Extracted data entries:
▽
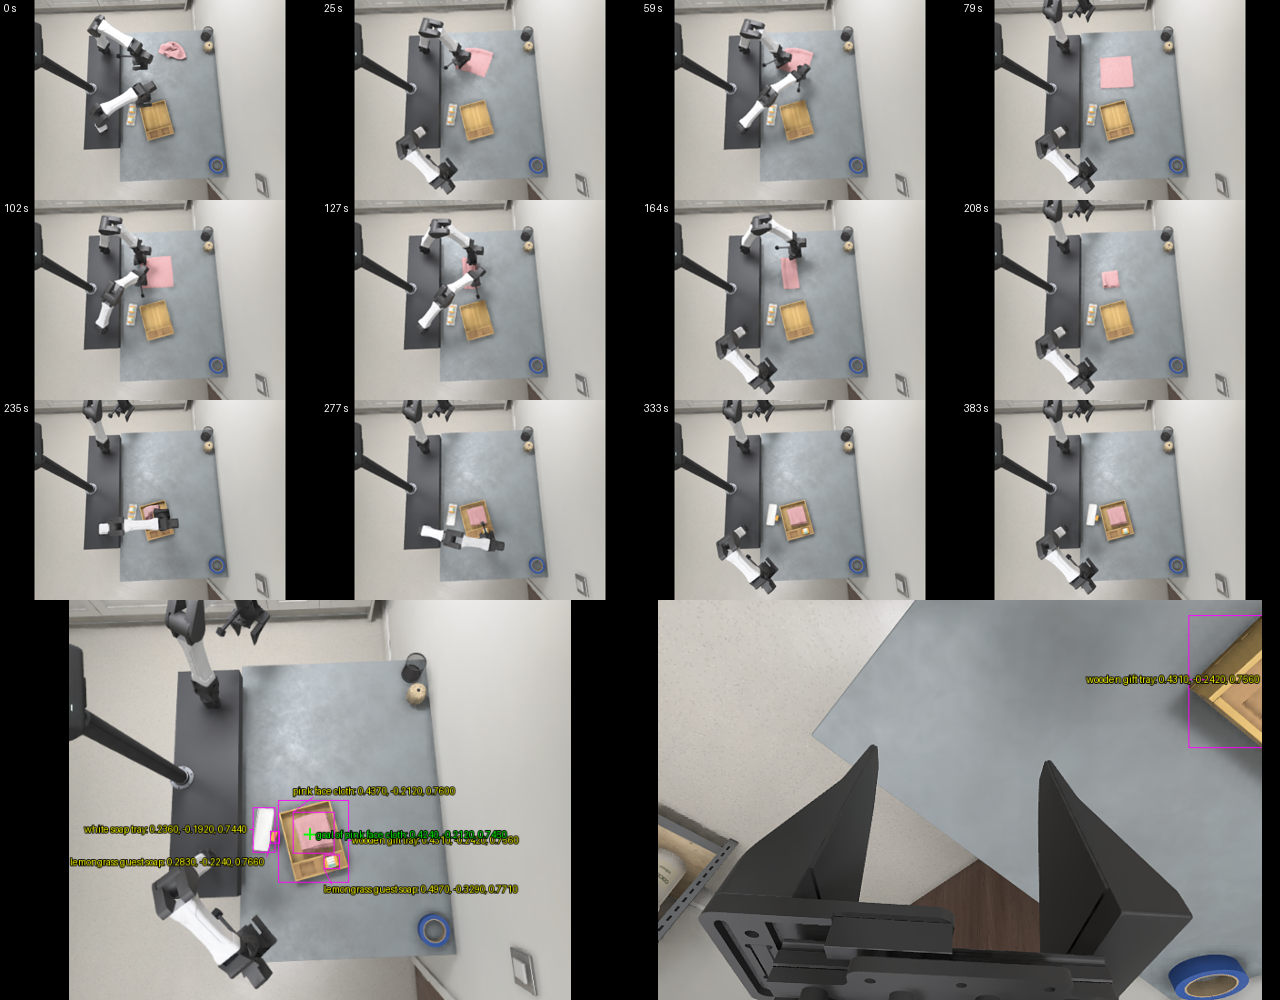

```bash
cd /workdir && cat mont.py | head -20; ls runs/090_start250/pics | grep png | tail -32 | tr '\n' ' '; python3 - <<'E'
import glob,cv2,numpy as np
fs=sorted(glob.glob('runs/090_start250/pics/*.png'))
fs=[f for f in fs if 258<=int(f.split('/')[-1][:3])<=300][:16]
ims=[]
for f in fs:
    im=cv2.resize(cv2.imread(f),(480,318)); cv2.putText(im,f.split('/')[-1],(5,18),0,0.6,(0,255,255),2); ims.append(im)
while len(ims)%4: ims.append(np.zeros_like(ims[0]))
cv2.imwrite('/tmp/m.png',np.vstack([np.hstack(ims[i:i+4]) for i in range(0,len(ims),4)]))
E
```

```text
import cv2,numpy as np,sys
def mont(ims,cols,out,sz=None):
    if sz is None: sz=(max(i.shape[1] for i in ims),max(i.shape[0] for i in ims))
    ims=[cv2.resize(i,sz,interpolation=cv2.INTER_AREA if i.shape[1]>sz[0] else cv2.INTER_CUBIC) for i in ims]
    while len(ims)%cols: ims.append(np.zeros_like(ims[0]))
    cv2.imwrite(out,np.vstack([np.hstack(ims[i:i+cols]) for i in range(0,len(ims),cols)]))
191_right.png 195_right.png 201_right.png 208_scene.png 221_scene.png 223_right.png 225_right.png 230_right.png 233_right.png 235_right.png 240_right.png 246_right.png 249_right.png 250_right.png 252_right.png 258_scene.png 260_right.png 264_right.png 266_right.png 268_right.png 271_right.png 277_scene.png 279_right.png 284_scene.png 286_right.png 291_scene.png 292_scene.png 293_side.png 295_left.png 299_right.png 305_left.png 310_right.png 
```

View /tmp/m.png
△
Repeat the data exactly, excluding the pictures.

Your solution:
```bash
cd /workdir && cat mont.py | head -20; ls runs/090_start250/pics | grep png | tail -32 | tr '\n' ' '; python3 - <<'E'
import glob,cv2,numpy as np
fs=sorted(glob.glob('runs/090_start250/pics/*.png'))
fs=[f for f in fs if 258<=int(f.split('/')[-1][:3])<=300][:16]
ims=[]
for f in fs:
    im=cv2.resize(cv2.imread(f),(480,318)); cv2.putText(im,f.split('/')[-1],(5,18),0,0.6,(0,255,255),2); ims.append(im)
while len(ims)%4: ims.append(np.zeros_like(ims[0]))
cv2.imwrite('/tmp/m.png',np.vstack([np.hstack(ims[i:i+4]) for i in range(0,len(ims),4)]))
E
```

```text
import cv2,numpy as np,sys
def mont(ims,cols,out,sz=None):
    if sz is None: sz=(max(i.shape[1] for i in ims),max(i.shape[0] for i in ims))
    ims=[cv2.resize(i,sz,interpolation=cv2.INTER_AREA if i.shape[1]>sz[0] else cv2.INTER_CUBIC) for i in ims]
    while len(ims)%cols: ims.append(np.zeros_like(ims[0]))
    cv2.imwrite(out,np.vstack([np.hstack(ims[i:i+cols]) for i in range(0,len(ims),cols)]))
191_right.png 195_right.png 201_right.png 208_scene.png 221_scene.png 223_right.png 225_right.png 230_right.png 233_right.png 235_right.png 240_right.png 246_right.png 249_right.png 250_right.png 252_right.png 258_scene.png 260_right.png 264_right.png 266_right.png 268_right.png 271_right.png 277_scene.png 279_right.png 284_scene.png 286_right.png 291_scene.png 292_scene.png 293_side.png 295_left.png 299_right.png 305_left.png 310_right.png 
```

View /tmp/m.png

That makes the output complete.